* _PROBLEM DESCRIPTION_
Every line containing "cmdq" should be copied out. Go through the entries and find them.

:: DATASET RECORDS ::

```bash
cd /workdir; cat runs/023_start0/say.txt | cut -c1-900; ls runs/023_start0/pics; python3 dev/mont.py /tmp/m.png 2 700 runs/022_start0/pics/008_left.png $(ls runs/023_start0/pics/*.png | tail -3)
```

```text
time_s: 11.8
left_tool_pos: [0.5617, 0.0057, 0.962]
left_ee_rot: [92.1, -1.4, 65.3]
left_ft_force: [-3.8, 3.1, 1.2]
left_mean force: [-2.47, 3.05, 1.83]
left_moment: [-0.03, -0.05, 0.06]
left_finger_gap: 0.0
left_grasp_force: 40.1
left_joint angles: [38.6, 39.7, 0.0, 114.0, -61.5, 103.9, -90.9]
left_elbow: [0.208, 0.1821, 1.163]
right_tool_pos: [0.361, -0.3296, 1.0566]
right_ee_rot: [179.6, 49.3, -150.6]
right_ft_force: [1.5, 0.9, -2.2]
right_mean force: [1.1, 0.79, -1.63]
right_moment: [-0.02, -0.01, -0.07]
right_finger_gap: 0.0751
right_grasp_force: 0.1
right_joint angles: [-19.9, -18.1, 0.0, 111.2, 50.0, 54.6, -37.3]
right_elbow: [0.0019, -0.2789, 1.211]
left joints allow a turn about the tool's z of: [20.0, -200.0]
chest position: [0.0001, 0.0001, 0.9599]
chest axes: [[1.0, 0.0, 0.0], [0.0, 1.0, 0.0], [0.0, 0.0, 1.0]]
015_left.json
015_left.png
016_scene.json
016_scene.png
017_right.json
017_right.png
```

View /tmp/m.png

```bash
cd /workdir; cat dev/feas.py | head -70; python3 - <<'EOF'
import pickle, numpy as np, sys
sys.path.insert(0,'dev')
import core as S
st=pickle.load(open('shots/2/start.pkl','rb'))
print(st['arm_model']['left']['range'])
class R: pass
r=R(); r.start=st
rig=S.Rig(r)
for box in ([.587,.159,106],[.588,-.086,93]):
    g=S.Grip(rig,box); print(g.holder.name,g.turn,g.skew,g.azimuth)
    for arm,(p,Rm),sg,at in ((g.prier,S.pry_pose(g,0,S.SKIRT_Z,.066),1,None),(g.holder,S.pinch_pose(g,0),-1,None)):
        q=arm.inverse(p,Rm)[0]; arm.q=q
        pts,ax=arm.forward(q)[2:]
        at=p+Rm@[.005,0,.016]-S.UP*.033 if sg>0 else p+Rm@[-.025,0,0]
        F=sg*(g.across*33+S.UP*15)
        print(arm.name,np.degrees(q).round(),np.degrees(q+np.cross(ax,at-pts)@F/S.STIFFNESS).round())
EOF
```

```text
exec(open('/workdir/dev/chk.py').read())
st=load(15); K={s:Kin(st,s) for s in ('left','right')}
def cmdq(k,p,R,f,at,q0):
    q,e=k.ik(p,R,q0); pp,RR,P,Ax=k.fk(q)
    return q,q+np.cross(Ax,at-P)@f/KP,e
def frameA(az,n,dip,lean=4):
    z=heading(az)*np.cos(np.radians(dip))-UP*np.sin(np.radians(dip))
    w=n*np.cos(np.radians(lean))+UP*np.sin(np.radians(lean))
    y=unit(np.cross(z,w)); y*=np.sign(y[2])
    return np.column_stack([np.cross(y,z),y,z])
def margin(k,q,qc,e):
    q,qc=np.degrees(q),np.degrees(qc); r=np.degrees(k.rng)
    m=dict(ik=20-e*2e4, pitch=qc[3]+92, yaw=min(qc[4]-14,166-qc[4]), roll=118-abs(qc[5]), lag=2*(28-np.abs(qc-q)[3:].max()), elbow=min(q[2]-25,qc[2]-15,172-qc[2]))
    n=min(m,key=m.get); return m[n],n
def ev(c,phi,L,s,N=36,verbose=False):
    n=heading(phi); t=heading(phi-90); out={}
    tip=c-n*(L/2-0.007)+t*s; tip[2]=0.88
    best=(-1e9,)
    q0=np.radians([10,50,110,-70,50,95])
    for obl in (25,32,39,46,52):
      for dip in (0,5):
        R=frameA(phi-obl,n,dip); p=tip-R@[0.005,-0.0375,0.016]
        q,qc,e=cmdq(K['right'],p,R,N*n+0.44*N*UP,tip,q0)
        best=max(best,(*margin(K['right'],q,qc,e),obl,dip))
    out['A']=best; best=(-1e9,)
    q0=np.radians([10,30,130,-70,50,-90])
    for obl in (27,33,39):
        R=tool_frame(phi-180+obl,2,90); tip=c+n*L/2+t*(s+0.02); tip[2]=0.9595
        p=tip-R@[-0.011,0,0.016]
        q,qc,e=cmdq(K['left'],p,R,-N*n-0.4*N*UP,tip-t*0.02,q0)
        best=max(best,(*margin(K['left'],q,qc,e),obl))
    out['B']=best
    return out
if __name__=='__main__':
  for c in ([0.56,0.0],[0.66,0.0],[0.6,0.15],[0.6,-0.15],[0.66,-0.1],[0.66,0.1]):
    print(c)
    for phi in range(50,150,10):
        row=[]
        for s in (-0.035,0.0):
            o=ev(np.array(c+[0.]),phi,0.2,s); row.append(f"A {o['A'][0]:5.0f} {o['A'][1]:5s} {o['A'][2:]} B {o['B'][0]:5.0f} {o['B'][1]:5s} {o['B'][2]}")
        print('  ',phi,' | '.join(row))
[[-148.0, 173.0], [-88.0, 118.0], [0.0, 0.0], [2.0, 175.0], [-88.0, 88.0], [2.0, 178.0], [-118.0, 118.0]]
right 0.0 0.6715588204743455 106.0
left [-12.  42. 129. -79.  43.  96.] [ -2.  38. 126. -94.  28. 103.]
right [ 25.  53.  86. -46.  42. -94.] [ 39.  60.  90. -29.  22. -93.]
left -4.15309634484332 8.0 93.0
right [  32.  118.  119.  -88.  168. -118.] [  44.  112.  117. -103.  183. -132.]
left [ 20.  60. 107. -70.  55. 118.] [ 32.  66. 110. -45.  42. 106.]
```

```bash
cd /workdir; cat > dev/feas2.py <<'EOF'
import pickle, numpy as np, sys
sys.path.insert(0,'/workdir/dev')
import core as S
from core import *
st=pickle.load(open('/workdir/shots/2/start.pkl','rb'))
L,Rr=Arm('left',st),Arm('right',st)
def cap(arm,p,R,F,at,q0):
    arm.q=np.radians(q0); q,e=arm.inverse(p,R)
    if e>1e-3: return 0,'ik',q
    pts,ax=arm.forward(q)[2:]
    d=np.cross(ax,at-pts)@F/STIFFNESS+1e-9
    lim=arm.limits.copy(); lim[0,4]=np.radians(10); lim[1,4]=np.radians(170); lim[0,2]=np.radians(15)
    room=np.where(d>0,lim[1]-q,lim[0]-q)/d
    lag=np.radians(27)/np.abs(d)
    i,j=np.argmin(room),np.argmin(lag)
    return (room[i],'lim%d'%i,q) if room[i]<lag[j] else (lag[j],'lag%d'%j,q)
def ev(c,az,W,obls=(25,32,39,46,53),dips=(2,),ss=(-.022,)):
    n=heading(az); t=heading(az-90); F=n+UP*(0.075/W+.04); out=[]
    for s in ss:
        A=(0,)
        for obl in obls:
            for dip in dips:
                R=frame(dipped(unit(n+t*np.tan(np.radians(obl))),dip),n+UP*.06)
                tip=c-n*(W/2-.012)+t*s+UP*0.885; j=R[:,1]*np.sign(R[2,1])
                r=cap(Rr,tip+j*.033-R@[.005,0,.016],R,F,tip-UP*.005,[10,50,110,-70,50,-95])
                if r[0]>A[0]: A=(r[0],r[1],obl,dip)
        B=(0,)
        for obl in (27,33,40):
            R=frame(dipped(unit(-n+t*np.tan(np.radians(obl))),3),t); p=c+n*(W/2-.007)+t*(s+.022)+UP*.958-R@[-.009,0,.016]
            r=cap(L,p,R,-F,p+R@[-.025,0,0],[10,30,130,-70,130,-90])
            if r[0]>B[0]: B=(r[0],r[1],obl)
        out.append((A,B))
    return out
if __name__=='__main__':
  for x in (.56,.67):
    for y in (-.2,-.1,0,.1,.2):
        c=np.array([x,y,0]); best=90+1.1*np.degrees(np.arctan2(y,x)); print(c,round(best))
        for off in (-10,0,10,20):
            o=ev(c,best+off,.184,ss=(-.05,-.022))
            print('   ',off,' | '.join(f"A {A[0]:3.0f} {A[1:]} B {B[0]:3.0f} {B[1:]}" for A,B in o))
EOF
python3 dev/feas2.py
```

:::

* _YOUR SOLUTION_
def cmdq(k,p,R,f,at,q0):
        q,qc,e=cmdq(K['right'],p,R,N*n+0.44*N*UP,tip,q0)
        q,qc,e=cmdq(K['left'],p,R,-N*n-0.4*N*UP,tip-t*0.02,q0)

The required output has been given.